İlk aşamada problemleri tanımlamak ve problemlerin iki taraftan da kaynaklandığı düşüncesi ile danışanların durumu değerlendirmesi sağlanır. Unutmamak gerekir ki, ilişki iki kişi arasında yaşanır ve burada sorunların tamamını üstlenmek veya tamamını partnerinize yükleyerek sorumluluktan kaçmak çözümden çok çözümsüzlük yaratır. Bunun yerine ortak paydada buluşmak, farkındalık geliştirmek ve değişim hedefleri geliştirmek ilk aşamada hedeflenen gelişmelerdir.
İkinci aşamada, partnerlerin sorunlara kendi çözümlerini geliştirmeleri için uygun terapi prosedürleri uygulanır. Bu safhada, çiftlerden beklenen, gerçekçi bir bakış açısı kazanmaları, “ben” dili ile iletişim kurmayı öğrenmeleridir. Çünkü , “sen” diye başlayan cümleler sizin duygu ve düşüncelerinizi ifade etmenize yardımcı olmak bir kenara dursun, partnerinizin savunmacı bir tutum sergilemesine, sizi anlamak yerine tartışmaların kavgaya dönmesine sebep olur. Çiftlerin birbirlerinden gerçekçi beklentilerinin olup olmadığının sorgulanması, yüksek beklentilerin realize edilmesi de bu aşamada gerçekleşir.

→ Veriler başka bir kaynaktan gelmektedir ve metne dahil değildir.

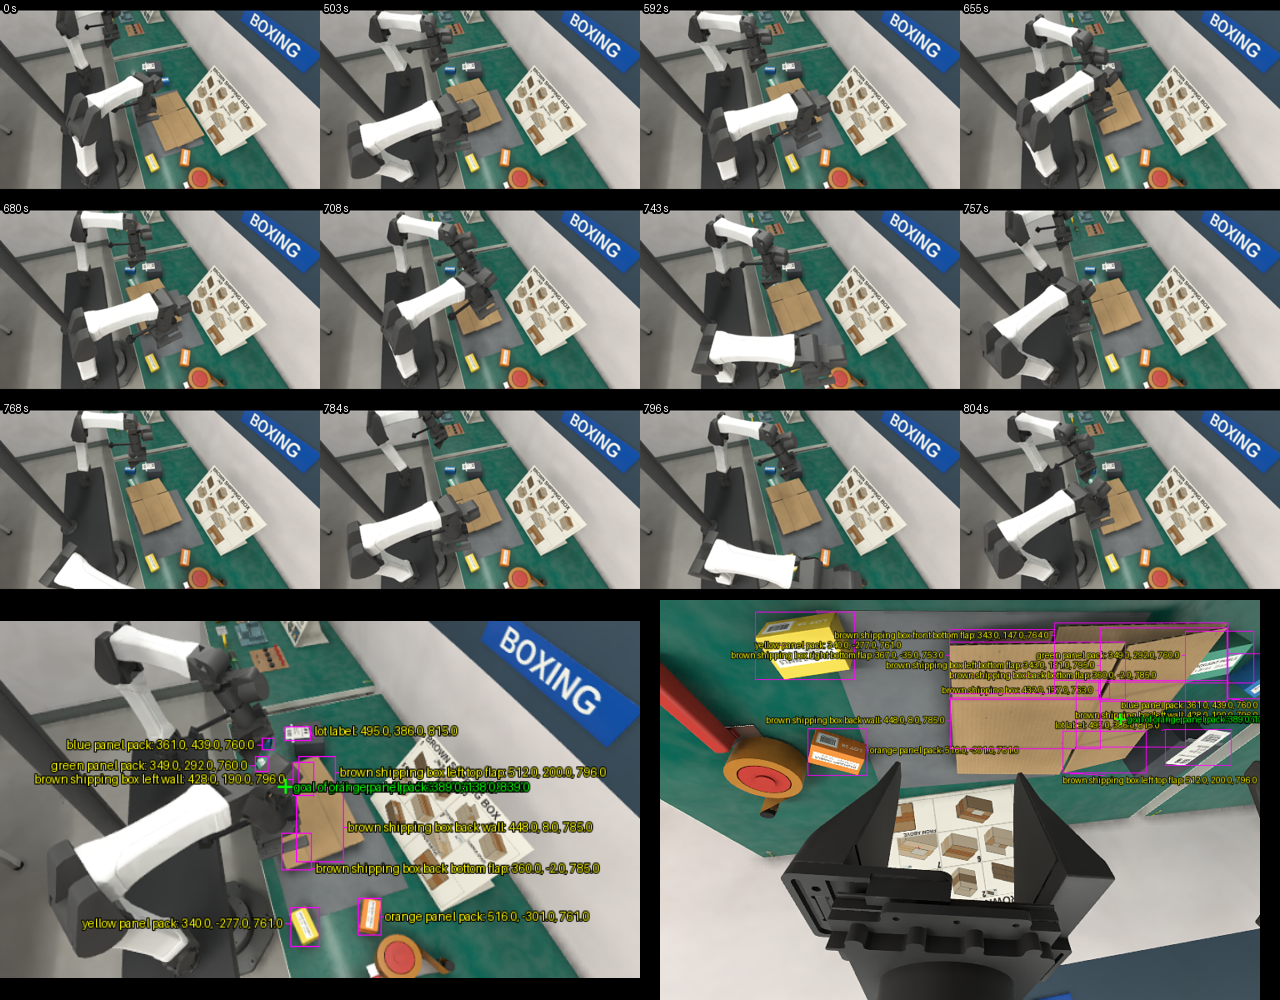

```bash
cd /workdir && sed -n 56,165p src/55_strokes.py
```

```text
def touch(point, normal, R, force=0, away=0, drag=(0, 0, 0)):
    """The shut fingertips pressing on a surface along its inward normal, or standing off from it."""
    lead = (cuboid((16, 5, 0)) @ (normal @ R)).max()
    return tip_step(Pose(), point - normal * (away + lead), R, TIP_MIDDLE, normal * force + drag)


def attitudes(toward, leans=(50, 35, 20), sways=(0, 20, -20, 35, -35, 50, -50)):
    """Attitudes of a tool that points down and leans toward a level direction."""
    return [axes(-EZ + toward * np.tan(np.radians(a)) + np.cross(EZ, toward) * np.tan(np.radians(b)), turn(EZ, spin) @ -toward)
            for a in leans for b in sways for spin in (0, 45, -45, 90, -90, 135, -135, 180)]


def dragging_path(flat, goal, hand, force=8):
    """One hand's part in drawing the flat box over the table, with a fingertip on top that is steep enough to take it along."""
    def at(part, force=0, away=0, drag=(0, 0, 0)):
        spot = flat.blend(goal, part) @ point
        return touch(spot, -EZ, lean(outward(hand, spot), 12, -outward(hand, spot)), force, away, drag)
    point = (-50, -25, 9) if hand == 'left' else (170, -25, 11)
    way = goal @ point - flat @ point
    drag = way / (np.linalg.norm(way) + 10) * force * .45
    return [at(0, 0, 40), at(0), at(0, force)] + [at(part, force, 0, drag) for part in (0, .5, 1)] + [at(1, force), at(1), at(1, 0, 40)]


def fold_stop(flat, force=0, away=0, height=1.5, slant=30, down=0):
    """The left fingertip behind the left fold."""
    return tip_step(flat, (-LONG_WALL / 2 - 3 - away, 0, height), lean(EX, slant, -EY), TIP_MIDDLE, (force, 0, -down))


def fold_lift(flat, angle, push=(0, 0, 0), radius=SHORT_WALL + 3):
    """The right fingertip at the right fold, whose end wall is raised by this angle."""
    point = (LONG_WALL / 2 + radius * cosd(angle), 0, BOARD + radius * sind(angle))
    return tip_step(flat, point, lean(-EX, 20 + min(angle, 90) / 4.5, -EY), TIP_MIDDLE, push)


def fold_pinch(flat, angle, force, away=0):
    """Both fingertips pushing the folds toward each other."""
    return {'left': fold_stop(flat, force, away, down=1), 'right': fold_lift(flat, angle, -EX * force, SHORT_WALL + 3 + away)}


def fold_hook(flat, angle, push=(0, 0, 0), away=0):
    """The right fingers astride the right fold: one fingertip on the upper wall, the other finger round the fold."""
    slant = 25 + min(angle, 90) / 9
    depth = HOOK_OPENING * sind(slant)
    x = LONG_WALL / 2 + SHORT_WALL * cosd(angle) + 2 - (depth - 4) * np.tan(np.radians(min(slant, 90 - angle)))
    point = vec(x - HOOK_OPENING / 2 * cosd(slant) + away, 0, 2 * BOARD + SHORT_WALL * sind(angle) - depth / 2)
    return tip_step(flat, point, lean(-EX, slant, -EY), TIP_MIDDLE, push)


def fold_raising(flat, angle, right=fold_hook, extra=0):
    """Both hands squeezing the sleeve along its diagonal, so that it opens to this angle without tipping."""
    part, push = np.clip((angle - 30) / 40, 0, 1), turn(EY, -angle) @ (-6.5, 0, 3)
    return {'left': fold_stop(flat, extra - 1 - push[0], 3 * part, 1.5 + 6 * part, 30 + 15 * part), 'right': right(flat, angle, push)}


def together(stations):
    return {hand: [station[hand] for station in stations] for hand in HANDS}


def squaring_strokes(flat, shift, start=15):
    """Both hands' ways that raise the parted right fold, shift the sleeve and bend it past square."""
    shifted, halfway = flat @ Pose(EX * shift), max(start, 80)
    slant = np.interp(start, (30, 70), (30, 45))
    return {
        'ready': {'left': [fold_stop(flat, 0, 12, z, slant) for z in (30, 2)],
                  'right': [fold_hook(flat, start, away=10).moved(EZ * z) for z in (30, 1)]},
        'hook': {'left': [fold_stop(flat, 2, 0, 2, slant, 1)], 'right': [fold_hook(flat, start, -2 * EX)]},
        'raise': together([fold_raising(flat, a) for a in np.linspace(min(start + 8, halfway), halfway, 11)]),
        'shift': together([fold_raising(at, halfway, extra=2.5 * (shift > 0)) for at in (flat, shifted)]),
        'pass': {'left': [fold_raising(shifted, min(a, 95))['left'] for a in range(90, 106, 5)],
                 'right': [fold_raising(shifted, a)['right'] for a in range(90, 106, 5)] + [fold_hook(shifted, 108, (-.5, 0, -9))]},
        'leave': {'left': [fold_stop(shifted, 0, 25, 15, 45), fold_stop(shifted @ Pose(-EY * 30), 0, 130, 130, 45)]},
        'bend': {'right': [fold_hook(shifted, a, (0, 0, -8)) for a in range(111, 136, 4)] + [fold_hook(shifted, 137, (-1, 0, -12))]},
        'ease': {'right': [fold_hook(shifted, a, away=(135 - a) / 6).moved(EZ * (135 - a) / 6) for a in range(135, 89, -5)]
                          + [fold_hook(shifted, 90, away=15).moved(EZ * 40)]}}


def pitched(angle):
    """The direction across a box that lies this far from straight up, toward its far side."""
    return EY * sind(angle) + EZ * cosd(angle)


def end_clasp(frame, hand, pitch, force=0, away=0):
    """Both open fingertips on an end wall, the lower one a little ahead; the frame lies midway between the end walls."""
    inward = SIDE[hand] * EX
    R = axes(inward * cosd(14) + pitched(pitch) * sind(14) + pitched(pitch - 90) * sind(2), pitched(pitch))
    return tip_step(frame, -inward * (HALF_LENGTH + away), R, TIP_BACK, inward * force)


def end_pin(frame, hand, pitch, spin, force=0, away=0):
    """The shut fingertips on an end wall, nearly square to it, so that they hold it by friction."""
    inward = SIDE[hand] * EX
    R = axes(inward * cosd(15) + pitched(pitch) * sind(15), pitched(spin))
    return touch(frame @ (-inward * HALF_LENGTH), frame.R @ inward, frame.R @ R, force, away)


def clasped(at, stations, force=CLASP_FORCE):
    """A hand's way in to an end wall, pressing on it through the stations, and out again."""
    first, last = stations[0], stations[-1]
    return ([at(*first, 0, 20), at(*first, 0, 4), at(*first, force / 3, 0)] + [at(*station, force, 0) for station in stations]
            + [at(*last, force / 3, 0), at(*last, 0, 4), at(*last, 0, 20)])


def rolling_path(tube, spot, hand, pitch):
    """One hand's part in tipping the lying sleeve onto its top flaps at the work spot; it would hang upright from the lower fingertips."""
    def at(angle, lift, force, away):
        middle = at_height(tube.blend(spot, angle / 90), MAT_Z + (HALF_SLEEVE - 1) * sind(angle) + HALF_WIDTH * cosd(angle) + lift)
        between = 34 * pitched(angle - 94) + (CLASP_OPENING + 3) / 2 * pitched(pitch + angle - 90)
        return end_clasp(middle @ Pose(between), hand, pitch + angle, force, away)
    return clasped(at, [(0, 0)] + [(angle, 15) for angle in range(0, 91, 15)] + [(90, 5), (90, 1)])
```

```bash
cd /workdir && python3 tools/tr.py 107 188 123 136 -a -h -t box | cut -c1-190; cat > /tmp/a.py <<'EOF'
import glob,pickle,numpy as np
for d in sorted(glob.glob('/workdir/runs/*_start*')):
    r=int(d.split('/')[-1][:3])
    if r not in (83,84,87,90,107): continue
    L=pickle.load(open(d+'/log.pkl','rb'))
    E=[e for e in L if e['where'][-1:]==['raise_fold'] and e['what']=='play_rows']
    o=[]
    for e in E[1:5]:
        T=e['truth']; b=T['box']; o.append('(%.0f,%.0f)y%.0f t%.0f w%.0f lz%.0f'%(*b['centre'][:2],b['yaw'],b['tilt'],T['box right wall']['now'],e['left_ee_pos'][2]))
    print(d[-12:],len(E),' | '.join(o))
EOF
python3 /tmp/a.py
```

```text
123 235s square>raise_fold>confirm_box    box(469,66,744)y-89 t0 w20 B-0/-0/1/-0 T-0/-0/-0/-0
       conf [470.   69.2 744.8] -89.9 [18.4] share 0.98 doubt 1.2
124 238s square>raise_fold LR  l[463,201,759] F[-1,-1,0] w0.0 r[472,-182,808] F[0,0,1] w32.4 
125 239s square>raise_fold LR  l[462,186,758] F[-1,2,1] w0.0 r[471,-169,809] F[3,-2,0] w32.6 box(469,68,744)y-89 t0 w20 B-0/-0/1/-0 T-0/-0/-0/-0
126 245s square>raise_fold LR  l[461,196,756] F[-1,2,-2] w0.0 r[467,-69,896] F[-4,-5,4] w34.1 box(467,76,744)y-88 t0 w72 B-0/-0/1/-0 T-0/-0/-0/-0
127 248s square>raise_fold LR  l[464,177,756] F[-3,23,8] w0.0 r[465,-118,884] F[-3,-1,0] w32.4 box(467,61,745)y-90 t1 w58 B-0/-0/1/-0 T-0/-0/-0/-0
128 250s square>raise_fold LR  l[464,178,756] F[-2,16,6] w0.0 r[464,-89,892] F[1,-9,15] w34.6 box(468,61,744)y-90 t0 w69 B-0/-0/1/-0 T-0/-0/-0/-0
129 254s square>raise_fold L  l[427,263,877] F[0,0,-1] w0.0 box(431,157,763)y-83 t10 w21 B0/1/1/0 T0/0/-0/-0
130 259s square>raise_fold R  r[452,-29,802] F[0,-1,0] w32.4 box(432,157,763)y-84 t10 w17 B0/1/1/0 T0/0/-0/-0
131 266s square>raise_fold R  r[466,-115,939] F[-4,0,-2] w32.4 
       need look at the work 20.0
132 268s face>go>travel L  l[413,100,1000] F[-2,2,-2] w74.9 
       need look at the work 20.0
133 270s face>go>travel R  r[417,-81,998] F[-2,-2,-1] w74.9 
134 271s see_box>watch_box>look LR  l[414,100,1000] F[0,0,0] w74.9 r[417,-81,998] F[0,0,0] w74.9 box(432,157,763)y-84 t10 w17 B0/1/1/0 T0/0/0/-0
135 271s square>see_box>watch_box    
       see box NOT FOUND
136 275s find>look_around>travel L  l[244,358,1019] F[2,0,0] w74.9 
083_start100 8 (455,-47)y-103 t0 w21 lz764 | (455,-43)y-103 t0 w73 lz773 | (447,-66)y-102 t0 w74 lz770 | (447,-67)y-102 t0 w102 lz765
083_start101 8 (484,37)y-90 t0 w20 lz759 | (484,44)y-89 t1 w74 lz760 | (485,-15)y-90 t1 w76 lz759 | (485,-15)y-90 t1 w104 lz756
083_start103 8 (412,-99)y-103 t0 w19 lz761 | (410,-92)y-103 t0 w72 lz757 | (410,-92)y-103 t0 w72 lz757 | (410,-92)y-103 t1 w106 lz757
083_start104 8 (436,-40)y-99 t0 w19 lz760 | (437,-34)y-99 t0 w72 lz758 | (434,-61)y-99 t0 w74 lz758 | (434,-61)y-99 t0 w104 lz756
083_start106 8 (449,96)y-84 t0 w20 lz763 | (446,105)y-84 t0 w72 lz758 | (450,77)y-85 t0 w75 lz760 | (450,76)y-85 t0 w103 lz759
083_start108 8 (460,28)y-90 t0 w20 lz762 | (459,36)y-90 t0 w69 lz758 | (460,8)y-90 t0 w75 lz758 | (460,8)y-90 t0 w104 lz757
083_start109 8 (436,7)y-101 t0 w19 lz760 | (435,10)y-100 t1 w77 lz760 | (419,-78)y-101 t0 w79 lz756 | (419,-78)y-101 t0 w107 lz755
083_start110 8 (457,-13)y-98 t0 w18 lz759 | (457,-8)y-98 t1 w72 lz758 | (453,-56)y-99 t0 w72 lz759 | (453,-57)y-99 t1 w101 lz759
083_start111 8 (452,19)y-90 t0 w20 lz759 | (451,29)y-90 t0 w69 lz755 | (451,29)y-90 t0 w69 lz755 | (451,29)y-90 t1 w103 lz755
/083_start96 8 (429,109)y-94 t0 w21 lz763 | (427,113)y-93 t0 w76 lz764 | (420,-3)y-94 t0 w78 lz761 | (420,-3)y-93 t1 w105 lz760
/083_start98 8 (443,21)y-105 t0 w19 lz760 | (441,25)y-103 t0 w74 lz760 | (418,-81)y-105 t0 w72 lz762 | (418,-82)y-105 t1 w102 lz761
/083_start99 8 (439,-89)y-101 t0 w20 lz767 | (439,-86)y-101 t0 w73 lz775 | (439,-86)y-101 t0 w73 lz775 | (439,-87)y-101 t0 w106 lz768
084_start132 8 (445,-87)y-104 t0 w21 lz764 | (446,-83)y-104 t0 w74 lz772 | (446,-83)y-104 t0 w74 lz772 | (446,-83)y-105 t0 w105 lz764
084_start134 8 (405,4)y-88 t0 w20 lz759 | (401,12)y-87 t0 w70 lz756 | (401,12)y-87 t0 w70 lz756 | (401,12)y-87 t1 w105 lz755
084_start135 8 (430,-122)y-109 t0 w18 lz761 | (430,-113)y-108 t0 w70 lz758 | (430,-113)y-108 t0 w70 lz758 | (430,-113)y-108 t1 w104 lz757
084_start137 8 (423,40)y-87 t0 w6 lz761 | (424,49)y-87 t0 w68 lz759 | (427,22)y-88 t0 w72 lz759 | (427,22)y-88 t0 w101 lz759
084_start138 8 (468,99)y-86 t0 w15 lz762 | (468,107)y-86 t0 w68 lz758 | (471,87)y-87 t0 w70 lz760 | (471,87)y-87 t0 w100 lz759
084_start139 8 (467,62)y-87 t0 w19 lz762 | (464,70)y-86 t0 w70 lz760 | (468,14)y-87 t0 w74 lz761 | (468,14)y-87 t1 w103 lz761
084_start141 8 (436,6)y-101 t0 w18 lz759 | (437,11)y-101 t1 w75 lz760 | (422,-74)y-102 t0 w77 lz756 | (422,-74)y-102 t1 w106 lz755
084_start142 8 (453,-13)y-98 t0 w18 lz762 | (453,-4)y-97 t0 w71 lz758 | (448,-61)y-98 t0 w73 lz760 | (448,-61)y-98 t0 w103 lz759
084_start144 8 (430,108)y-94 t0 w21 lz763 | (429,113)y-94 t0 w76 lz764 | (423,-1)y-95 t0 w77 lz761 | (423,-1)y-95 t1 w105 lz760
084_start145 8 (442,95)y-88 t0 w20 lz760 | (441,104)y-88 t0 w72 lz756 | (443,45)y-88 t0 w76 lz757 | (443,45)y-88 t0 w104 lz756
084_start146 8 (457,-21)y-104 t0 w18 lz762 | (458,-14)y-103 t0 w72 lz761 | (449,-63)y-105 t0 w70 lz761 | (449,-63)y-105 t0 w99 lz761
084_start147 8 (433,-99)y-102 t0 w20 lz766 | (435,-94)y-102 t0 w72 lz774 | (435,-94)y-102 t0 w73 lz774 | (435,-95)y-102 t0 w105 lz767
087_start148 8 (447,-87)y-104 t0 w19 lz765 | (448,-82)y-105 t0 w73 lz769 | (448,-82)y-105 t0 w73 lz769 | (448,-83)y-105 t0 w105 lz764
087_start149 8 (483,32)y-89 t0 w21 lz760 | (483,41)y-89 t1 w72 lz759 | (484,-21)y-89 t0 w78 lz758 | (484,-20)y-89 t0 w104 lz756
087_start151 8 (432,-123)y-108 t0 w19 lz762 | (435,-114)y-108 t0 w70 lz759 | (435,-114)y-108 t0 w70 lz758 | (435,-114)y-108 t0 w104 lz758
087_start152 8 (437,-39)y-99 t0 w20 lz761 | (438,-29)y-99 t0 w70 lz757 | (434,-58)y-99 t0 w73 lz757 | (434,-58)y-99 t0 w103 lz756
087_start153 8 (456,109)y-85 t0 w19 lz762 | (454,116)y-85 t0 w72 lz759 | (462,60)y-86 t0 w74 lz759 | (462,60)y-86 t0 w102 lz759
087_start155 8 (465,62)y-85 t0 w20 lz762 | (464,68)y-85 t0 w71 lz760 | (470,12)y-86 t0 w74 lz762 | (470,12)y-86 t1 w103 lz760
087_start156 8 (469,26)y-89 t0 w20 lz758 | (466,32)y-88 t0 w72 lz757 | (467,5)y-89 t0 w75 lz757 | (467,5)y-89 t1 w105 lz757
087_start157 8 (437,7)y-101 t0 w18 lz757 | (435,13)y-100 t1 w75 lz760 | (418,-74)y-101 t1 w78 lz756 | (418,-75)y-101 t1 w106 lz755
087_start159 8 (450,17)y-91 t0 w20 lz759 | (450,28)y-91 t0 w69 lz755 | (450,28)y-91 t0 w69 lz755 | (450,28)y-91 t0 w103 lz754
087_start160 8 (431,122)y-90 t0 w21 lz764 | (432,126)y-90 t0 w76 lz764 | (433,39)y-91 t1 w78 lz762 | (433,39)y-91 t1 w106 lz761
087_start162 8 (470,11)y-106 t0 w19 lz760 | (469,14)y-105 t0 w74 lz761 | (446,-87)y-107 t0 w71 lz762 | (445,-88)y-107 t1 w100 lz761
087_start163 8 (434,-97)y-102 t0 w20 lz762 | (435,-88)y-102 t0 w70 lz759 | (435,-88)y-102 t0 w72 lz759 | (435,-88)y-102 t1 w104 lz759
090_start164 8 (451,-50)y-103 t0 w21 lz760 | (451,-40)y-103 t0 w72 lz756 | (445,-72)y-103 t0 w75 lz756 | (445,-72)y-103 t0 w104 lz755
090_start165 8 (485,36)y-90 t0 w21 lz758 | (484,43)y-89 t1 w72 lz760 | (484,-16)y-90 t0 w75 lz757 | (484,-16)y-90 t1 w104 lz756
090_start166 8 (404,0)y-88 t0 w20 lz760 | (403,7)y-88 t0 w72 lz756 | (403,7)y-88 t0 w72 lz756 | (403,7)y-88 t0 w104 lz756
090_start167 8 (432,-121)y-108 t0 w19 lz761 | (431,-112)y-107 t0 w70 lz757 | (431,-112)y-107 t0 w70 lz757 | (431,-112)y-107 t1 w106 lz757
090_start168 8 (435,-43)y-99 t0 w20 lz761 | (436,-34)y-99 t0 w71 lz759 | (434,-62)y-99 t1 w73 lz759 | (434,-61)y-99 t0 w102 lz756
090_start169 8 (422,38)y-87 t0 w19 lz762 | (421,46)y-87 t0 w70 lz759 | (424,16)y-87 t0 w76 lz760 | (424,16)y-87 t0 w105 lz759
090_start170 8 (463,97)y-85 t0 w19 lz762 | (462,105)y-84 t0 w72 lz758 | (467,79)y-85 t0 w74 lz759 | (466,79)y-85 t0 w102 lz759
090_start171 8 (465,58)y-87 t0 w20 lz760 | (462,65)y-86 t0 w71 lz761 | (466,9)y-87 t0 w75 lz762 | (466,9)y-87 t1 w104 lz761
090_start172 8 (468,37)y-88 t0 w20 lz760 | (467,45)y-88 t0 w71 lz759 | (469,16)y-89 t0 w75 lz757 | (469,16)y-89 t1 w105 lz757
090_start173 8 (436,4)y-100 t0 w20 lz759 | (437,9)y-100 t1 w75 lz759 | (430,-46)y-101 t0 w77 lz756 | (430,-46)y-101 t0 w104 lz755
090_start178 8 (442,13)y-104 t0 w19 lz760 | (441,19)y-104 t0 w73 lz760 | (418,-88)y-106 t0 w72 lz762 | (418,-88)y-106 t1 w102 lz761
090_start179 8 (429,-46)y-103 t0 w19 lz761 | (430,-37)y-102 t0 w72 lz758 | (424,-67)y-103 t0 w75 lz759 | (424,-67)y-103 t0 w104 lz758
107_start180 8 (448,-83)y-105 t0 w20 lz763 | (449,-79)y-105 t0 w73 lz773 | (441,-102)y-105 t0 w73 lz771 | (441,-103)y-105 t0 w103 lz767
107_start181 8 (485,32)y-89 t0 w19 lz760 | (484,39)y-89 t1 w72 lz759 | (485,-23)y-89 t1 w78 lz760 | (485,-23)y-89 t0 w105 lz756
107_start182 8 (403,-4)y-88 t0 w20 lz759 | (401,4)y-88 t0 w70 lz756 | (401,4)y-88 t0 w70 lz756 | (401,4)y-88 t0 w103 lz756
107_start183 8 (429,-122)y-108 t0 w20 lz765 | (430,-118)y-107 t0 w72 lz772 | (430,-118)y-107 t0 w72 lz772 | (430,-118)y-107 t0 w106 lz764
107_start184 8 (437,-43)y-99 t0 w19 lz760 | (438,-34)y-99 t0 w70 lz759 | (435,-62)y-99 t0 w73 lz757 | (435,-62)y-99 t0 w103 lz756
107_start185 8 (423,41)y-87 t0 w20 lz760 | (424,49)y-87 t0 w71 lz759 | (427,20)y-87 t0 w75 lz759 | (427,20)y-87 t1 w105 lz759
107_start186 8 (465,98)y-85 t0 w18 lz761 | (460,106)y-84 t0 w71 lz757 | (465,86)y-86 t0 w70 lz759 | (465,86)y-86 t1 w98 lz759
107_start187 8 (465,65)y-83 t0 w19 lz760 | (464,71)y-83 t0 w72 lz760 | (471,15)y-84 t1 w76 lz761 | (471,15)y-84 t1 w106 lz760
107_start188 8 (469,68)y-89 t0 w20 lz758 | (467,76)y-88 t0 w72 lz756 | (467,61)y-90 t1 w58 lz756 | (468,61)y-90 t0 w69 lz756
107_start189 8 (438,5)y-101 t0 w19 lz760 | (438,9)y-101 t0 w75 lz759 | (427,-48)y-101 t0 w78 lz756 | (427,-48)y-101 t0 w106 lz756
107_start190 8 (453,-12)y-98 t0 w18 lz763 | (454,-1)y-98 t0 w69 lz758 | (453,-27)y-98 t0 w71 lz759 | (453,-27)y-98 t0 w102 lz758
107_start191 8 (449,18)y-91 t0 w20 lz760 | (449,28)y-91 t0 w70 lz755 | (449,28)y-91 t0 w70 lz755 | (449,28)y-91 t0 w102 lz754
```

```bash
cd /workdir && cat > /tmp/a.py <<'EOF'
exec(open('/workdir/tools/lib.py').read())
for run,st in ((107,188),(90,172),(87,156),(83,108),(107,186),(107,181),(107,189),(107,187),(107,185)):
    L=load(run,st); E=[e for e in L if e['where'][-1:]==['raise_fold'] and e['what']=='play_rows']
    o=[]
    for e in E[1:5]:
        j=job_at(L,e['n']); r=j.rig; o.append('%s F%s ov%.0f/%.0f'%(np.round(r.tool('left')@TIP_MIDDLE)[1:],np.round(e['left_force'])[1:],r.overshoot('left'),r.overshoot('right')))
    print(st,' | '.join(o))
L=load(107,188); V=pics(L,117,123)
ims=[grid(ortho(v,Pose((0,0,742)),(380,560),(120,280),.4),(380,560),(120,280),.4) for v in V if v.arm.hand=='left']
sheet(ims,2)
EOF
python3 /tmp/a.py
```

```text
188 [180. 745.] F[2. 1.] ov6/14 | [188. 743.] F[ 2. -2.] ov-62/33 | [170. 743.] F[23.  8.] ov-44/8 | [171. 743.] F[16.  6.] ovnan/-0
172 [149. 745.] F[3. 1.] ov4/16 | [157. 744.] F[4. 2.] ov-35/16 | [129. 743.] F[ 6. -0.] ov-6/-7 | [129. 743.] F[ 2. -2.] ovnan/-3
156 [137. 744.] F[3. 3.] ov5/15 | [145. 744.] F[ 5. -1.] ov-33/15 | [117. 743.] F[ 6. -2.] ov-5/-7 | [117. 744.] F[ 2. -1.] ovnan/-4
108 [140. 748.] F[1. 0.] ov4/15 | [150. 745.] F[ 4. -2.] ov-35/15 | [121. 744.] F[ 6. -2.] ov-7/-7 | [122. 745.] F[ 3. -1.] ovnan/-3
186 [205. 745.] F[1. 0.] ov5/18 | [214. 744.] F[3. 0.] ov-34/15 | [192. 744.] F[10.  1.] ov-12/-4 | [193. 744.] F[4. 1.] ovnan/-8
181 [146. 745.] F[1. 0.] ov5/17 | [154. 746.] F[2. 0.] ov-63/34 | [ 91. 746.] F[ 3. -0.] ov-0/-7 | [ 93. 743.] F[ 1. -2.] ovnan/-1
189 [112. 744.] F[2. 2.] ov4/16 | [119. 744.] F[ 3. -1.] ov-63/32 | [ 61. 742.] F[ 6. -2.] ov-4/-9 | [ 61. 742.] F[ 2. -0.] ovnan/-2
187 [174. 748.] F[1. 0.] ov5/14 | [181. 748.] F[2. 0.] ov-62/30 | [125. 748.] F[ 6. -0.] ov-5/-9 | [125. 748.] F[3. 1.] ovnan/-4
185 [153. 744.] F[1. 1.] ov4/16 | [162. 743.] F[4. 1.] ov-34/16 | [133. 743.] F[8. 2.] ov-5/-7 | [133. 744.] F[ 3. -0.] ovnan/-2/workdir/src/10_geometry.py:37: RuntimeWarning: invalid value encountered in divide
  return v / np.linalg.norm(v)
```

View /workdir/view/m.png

Terapileri son aşama olarak sınırlamak gerçekçi bir yaklaşım değildir ancak artık çiftlerin önceki seanslarda edindikleri tecrübe ve deneyimleri ilişkilerine yansıtmaları beklenir. Terapide kazanılan becerileri daha sonraki hayatlarında yaşayacakları sorunlarda kullanarak sağlıklı birliktelikler sürdürebilirler. Unutulmamalıdır ki, psikolojik destek içinde psikolojik eğitimi de barındıran bir süreçtir.